There was also FlashDevelop and later HaxeDevelop as IDEs (.NET based) that integrated the corresponding tooling. Both seem currently unmaintained. If you are on windows you might still be able to run the old builds. Otherwise for non flash based projects the vscode haxe extension is quite good, but might need a bit more manual build scripts for the flash stuff compared to prime time of FlashDevelop.

hofrogs•5mo ago
Well I don't exactly want flash as a platform, I just want a similar vector animation experience, raster graphics are not that
nosioptar•5mo ago
I think Synfig might work in that case.
hofrogs•5mo ago
Thanks, I'll check it out. Looking at the website, it looks promising
praptak•5mo ago
Flash is proprietary(#), so nobody bothered. When I contributed to Ruffle I think buying a second hand Adobe Flash Professional CS 6 was the recommended way. Also some subscriptions that you can buy from Adobe cover producing Flash format.

(#)Some exclusions exist which made Ruffle possible (for example https://github.com/adobe/avmplus is open sourced) but it's not like everything is fully open.

nosioptar•5mo ago
mxlmc in the Apache Flex Compilers will do both. I used it before adobe gave it to apache for flash games/apps. It worked just fine.

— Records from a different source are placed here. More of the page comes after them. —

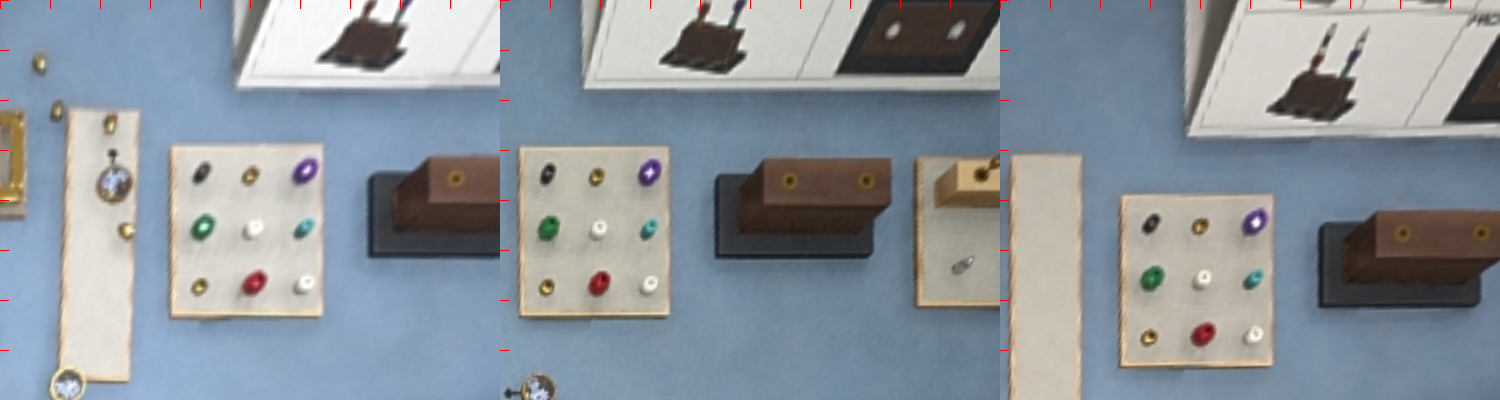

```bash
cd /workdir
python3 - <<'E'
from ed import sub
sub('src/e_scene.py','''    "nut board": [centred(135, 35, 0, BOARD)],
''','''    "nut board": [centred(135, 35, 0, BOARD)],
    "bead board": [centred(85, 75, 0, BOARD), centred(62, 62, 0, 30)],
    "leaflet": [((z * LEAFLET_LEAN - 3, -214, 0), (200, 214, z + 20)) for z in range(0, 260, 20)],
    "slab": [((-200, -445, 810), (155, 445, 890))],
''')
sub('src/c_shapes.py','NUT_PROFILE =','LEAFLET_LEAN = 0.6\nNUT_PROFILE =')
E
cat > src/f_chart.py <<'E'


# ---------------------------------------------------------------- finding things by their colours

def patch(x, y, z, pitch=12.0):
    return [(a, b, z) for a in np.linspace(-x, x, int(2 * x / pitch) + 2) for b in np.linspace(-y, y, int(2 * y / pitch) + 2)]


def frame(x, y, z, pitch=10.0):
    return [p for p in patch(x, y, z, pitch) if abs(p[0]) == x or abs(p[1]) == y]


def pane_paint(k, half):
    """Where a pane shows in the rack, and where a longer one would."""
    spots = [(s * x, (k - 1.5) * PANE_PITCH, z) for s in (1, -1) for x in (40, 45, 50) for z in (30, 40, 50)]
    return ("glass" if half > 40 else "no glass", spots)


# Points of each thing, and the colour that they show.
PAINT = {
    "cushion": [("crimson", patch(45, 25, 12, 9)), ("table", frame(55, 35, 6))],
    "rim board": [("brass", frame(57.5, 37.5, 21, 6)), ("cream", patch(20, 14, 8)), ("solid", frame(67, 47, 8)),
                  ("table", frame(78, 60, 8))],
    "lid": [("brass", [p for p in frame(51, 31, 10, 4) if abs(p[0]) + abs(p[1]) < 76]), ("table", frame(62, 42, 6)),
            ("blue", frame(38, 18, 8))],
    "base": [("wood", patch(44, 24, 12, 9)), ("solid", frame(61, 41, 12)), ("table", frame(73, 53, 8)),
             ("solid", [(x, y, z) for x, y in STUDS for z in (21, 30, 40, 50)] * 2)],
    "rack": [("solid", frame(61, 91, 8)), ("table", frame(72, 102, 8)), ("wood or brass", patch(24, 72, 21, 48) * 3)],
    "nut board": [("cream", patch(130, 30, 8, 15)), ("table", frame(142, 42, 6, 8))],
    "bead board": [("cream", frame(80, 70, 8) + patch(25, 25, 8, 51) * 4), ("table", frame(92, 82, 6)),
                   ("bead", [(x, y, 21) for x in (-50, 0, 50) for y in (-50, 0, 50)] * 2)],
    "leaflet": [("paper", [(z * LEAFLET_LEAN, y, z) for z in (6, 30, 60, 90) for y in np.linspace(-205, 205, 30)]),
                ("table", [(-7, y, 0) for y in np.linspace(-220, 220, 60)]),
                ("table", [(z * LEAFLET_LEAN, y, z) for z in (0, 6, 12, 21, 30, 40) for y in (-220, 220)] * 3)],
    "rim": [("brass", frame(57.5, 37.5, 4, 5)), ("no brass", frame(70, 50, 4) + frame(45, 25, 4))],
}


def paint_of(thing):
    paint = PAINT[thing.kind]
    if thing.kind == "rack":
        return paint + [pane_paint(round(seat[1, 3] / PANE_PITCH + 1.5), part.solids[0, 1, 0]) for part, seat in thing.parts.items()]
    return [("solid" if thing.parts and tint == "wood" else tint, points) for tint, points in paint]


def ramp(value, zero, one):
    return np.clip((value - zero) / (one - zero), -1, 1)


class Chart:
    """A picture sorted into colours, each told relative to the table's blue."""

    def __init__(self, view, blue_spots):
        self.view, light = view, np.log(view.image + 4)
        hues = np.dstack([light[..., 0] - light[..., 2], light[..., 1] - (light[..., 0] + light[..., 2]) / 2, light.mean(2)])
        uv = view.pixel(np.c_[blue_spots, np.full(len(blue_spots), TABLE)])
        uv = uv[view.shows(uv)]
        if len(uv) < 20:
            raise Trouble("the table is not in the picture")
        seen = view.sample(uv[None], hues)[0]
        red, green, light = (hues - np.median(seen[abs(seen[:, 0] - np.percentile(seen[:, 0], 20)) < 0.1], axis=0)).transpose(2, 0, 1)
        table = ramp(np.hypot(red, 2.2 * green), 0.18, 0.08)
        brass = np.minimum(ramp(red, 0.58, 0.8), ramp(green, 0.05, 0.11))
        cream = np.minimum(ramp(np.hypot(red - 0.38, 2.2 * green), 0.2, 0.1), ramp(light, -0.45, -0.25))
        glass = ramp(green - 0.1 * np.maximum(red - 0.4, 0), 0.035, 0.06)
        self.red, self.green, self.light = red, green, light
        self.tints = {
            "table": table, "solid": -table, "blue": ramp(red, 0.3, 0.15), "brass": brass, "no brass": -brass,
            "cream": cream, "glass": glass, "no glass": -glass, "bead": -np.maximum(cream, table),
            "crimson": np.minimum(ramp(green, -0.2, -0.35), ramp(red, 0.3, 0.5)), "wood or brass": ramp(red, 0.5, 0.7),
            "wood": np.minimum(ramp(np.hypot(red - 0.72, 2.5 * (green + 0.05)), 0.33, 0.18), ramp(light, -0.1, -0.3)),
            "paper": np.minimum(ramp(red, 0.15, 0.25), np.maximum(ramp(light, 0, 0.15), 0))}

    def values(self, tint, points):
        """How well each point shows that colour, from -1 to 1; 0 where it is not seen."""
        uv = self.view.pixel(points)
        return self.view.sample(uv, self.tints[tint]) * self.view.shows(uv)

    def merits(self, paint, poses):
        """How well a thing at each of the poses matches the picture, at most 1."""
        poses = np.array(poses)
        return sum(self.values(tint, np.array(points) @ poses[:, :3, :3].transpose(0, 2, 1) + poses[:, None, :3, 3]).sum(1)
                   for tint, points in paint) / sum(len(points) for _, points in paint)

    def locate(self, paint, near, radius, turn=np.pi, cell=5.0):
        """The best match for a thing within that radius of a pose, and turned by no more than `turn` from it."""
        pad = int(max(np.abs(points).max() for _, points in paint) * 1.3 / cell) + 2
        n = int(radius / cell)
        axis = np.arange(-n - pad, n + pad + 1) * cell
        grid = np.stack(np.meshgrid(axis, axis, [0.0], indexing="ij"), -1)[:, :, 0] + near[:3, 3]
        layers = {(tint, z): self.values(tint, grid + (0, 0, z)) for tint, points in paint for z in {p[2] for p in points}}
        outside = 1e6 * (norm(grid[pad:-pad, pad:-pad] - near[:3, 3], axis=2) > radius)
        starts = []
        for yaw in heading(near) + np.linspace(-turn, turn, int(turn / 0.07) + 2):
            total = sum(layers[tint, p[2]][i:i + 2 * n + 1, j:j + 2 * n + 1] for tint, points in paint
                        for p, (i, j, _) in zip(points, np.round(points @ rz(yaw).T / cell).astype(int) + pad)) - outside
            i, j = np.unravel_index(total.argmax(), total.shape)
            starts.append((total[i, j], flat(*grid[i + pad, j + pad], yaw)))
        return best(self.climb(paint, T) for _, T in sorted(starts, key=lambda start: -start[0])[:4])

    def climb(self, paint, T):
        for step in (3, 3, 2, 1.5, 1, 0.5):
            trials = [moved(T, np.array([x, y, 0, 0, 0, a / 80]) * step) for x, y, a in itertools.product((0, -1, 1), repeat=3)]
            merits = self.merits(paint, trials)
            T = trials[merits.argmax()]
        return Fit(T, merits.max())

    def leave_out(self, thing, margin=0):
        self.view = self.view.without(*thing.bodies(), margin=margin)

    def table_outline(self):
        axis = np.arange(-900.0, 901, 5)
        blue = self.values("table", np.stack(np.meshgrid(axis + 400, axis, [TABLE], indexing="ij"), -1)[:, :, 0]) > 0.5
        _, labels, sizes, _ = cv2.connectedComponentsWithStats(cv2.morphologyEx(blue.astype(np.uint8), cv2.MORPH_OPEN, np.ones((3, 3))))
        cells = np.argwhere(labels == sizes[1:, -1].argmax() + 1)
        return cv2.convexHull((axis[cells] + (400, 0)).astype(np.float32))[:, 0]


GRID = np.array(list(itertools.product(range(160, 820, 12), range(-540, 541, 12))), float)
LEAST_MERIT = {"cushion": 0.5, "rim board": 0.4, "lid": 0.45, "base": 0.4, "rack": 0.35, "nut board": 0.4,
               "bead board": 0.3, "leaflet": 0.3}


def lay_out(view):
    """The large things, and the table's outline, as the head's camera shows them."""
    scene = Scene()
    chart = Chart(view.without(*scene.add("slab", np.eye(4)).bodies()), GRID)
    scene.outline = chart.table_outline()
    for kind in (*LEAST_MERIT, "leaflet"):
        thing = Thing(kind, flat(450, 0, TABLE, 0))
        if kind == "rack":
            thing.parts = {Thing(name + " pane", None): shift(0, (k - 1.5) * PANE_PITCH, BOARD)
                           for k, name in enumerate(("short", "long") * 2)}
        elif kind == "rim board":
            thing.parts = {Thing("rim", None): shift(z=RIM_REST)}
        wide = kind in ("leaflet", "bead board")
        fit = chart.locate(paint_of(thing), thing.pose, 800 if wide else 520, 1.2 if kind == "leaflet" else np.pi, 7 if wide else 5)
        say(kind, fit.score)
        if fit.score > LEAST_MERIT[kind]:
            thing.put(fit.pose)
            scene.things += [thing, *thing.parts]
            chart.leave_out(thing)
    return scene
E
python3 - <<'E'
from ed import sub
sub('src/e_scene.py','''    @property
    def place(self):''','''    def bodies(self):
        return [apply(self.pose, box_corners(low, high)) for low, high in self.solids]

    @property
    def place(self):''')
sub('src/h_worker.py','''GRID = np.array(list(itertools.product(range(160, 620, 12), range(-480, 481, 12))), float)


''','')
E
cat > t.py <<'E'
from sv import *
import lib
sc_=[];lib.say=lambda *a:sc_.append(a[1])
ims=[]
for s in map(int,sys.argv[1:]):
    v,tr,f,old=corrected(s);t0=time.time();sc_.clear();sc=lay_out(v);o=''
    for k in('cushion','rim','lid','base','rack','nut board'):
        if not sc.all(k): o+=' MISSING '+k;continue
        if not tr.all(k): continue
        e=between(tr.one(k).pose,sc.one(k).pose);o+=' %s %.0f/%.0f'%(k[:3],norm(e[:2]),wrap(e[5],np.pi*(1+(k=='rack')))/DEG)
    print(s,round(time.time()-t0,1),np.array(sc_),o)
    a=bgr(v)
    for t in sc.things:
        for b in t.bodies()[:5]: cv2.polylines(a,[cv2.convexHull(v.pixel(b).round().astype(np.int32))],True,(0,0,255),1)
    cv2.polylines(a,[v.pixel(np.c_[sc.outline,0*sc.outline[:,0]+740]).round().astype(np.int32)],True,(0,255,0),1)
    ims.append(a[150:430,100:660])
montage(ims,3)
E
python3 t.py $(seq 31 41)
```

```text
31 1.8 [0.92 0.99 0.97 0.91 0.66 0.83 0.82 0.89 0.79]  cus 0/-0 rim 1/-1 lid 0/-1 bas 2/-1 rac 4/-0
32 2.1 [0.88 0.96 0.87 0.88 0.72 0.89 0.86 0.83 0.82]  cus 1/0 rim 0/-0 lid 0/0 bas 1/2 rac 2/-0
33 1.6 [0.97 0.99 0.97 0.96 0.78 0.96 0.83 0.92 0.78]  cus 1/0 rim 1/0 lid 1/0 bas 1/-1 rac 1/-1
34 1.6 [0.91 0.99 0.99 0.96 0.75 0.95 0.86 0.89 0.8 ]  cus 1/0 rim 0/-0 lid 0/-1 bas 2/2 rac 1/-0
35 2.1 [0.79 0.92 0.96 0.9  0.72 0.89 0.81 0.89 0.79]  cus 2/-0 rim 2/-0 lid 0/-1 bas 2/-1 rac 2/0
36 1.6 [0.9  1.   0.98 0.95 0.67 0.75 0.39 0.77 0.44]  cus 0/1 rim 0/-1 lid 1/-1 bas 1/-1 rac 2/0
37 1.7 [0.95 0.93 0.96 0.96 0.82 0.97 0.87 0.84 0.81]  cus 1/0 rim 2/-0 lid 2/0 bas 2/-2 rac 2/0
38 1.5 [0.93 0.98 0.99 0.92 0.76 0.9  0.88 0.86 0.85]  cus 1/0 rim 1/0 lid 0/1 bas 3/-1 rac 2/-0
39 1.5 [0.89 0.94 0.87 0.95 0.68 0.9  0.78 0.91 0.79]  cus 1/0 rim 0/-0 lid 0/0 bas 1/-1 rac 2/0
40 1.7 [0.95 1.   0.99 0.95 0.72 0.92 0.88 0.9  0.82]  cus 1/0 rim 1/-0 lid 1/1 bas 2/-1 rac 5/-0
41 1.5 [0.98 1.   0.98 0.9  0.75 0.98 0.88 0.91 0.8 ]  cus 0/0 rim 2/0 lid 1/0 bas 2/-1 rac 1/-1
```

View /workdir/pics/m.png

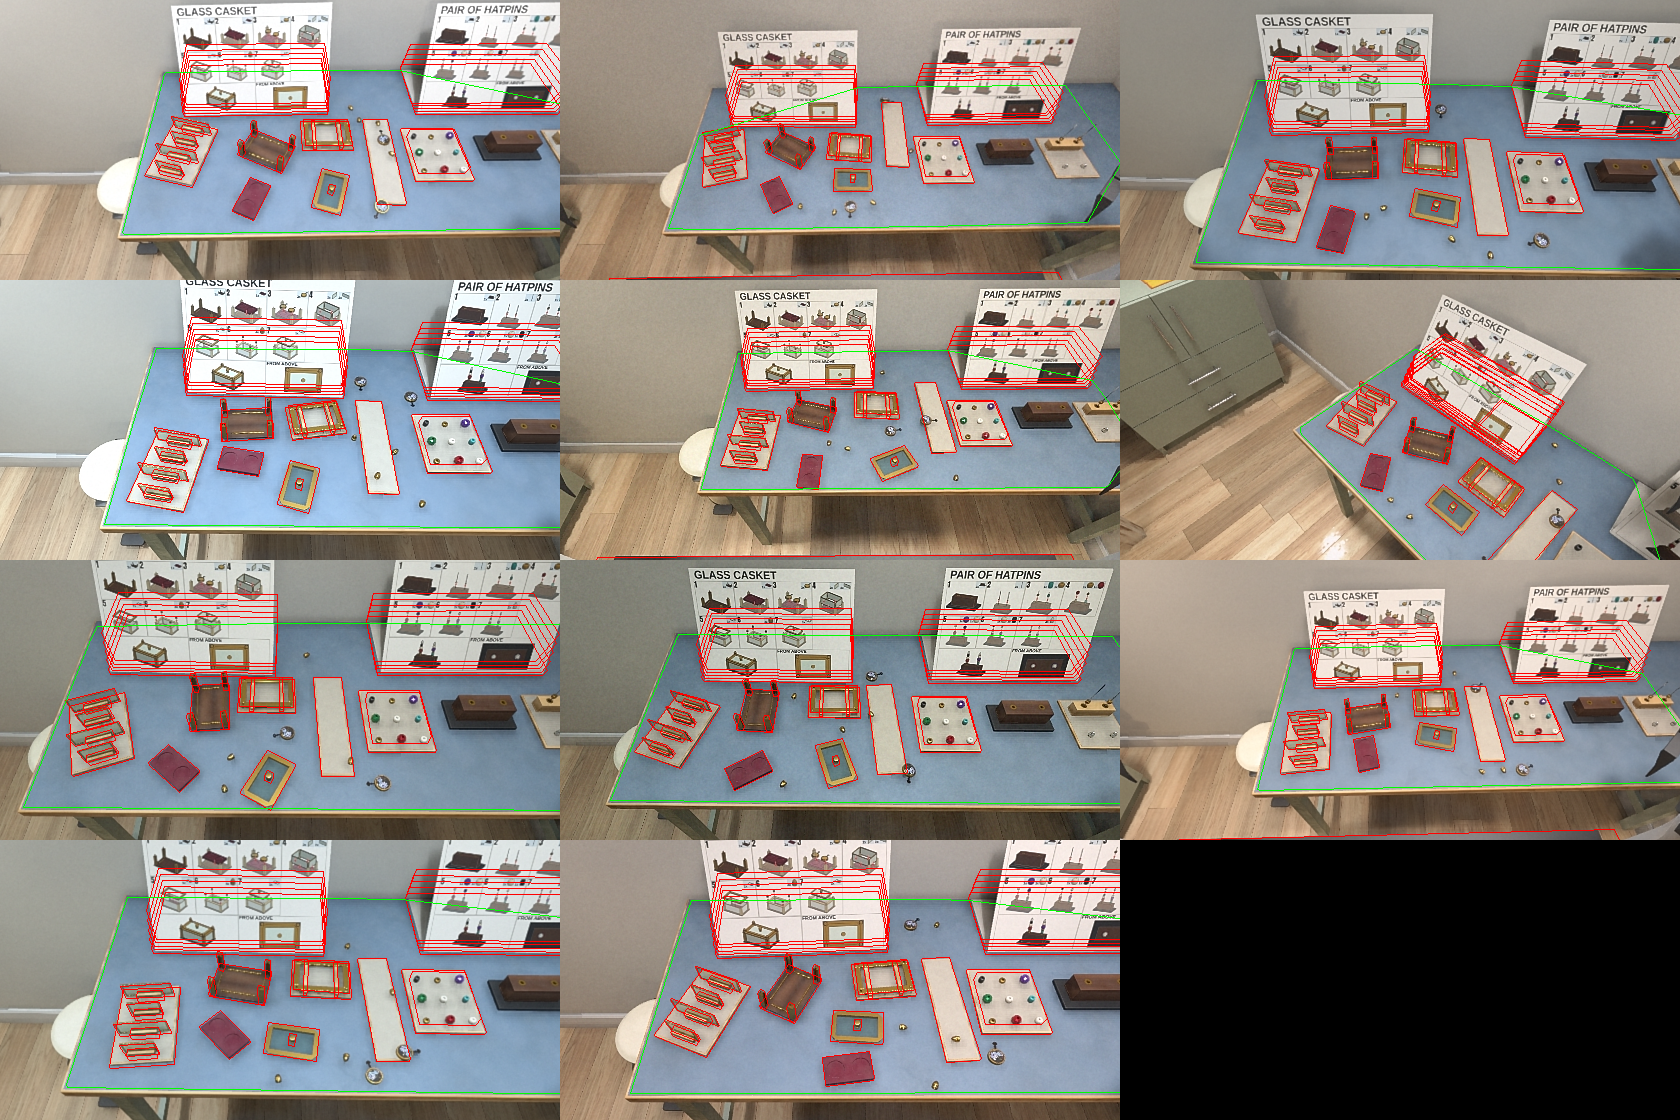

It's also possible to do animations that way, but it'd be better to use something geared toward animation. Tupitube (formerly ktoon) supports swf, I think. But, it looks dead.

https://svn.apache.org/repos/asf/flex/site/branches/flexdoc/...

patates•5mo ago
I remember looking at the source of some fla files and scratching my head trying to understand the actionscript. The cool shit people could do really motivated me to become a programmer. If anyone involved in making this possible is reading this, I love you for your amazing work, thank you!
bradhe•5mo ago
Honestly why hasn't there been a flash-like competitor or alternative that has filled the gap of creatives being able to quickly produce content and distribute it easily on the internet? I think the HTML5 folks envisioned <audio/> and <canvas/> being all you need for interactive stuff, but that hasn't really come to fruition. For animated content, is it perhaps YouTube that took over?
klondike_klive•5mo ago
I think kids just jumped onto Unreal, Unity and Blender instead of bothering with 2d.
user____name•5mo ago
I'm always amused by this question.

There is, it's called Adobe Animate, its what they rebranded Flash as, it's literally the same thing. It exports straight to Canvas and WebGL using the create.js libraries. [0]

Basically the online advertising space had a collective heart attack when Flash was suddenly deprecated because they used Flash for all their banner animations. Adobe tried to replace Flash with Edge [1], which was one of the slowest and buggiest program I ever used. It didn't last long.